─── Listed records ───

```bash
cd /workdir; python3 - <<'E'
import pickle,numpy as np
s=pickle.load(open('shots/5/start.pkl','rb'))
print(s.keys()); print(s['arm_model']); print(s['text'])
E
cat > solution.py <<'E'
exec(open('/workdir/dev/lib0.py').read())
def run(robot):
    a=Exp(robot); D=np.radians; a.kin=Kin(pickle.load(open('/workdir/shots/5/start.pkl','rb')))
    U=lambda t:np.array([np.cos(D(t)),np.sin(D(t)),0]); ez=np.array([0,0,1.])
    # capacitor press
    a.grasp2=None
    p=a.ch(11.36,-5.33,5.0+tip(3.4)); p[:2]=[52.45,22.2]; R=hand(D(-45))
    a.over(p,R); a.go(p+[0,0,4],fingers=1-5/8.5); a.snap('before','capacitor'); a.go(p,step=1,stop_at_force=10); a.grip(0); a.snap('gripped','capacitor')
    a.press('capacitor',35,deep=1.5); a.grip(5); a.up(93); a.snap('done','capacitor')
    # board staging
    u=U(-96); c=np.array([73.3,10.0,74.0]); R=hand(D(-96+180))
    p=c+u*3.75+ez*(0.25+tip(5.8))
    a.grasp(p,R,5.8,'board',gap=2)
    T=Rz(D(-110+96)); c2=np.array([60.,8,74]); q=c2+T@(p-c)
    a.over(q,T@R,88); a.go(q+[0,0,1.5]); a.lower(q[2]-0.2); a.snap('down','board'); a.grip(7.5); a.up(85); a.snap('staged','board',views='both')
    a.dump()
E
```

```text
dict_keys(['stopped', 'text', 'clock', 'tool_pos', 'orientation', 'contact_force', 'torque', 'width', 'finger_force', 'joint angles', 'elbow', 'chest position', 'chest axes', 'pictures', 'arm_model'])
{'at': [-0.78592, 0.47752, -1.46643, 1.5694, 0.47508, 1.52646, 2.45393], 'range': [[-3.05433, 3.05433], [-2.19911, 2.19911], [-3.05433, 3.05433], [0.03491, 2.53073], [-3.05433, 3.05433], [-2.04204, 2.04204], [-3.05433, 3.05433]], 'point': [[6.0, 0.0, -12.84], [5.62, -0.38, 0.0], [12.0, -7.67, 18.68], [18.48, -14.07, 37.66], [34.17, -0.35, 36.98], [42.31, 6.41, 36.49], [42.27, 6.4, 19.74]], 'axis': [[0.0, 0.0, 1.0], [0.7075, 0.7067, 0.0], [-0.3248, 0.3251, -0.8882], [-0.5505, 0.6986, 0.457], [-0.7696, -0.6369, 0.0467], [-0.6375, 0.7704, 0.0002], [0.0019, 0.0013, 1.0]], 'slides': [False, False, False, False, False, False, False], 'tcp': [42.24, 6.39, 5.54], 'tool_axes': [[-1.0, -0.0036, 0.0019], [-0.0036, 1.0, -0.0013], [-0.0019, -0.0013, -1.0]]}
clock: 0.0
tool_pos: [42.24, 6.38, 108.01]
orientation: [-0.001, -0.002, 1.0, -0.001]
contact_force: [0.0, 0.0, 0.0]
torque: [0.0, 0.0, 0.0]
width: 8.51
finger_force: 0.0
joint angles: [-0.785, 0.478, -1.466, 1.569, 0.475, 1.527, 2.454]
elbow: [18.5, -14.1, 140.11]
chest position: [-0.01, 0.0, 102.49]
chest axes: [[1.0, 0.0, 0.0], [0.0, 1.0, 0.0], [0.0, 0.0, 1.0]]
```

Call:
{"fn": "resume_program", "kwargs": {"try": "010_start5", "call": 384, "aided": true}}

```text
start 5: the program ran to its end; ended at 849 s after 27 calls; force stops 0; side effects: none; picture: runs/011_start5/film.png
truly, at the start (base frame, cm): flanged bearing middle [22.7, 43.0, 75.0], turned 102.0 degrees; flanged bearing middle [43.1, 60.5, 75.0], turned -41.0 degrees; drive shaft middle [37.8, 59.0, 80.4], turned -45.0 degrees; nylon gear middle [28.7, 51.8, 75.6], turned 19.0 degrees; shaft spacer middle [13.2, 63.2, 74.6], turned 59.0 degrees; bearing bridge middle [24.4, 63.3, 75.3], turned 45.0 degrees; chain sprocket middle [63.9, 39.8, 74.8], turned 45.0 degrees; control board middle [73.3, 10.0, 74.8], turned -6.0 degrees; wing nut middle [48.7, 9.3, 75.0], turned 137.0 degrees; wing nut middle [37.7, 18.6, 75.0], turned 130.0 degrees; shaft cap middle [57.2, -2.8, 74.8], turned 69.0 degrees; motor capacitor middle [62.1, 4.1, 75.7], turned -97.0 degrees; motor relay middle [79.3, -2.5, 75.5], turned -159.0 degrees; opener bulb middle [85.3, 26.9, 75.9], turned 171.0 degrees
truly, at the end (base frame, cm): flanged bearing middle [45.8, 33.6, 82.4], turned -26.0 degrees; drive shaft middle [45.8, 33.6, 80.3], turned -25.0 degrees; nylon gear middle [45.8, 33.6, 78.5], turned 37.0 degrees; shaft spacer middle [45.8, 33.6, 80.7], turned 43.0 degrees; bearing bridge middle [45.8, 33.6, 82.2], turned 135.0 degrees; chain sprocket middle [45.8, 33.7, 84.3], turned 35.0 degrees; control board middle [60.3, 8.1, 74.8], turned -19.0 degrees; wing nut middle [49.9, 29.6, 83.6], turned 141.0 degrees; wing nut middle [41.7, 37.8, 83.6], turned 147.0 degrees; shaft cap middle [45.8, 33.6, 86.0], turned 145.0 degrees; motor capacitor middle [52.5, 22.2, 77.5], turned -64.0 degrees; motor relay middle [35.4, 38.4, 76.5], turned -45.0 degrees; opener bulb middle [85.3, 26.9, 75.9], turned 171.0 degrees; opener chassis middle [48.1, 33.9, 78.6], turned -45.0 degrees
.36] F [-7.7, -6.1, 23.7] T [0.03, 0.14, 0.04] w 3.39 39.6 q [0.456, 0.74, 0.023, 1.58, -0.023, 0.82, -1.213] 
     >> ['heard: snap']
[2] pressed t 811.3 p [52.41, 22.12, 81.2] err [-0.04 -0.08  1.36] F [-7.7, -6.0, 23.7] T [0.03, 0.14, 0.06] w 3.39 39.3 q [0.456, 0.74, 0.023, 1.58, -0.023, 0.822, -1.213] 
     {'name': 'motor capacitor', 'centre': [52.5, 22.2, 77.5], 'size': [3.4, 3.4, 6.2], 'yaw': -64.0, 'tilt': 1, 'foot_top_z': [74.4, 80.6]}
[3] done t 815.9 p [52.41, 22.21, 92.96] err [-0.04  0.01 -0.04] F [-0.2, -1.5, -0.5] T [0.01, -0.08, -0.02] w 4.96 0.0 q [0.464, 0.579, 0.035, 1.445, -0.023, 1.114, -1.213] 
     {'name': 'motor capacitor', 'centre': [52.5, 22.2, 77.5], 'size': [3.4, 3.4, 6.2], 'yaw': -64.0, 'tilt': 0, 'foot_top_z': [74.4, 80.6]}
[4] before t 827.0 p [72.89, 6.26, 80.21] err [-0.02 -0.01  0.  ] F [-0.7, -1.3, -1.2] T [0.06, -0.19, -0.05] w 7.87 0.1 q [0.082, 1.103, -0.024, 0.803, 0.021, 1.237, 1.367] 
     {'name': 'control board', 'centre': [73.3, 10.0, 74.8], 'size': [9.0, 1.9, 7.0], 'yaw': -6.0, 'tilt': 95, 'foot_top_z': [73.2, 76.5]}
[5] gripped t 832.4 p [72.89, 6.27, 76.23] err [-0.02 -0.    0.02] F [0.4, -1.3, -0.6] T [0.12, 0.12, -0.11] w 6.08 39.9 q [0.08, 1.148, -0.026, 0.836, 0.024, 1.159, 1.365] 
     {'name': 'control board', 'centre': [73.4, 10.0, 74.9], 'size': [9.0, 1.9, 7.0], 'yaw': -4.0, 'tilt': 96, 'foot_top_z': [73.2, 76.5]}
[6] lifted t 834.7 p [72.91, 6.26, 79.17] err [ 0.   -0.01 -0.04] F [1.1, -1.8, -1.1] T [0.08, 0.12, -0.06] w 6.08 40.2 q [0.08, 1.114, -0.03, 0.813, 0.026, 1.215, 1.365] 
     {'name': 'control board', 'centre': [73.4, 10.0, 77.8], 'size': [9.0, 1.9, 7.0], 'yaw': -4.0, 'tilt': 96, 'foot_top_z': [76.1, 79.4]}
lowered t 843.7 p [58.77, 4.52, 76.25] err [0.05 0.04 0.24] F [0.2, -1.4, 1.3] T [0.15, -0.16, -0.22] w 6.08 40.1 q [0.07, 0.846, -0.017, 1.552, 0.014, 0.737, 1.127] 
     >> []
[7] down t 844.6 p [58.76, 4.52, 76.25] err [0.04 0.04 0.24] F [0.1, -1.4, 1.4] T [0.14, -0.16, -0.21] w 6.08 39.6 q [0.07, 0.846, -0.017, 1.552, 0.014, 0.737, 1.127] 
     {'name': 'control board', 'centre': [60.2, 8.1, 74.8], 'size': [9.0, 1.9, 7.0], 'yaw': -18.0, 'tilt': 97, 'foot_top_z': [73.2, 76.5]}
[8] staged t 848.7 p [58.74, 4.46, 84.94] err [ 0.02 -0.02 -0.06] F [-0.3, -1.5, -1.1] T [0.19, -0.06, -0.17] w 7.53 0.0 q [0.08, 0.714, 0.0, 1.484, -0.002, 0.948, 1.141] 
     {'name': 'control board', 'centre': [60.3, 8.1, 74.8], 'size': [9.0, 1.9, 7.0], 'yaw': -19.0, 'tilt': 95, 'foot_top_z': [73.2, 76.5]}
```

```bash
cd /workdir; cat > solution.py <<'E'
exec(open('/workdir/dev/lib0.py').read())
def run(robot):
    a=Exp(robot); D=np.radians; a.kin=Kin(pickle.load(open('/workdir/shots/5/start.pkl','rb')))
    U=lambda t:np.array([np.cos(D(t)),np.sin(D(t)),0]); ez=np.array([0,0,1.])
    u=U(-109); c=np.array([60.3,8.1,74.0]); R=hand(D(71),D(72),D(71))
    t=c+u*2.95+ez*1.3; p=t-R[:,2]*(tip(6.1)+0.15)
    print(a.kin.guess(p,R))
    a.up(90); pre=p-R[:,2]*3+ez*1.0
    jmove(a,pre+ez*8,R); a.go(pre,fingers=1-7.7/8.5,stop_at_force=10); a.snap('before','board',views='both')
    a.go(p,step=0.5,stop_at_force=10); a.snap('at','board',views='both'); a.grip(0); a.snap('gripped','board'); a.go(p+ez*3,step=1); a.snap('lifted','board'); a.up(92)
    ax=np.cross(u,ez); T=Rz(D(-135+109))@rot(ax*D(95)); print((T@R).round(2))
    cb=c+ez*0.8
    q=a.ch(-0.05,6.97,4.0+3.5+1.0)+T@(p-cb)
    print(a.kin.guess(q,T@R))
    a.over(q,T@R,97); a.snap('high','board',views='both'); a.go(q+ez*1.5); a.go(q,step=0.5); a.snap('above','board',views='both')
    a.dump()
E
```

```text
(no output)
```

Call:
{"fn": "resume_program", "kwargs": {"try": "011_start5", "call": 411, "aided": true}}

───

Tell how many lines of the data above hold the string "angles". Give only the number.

2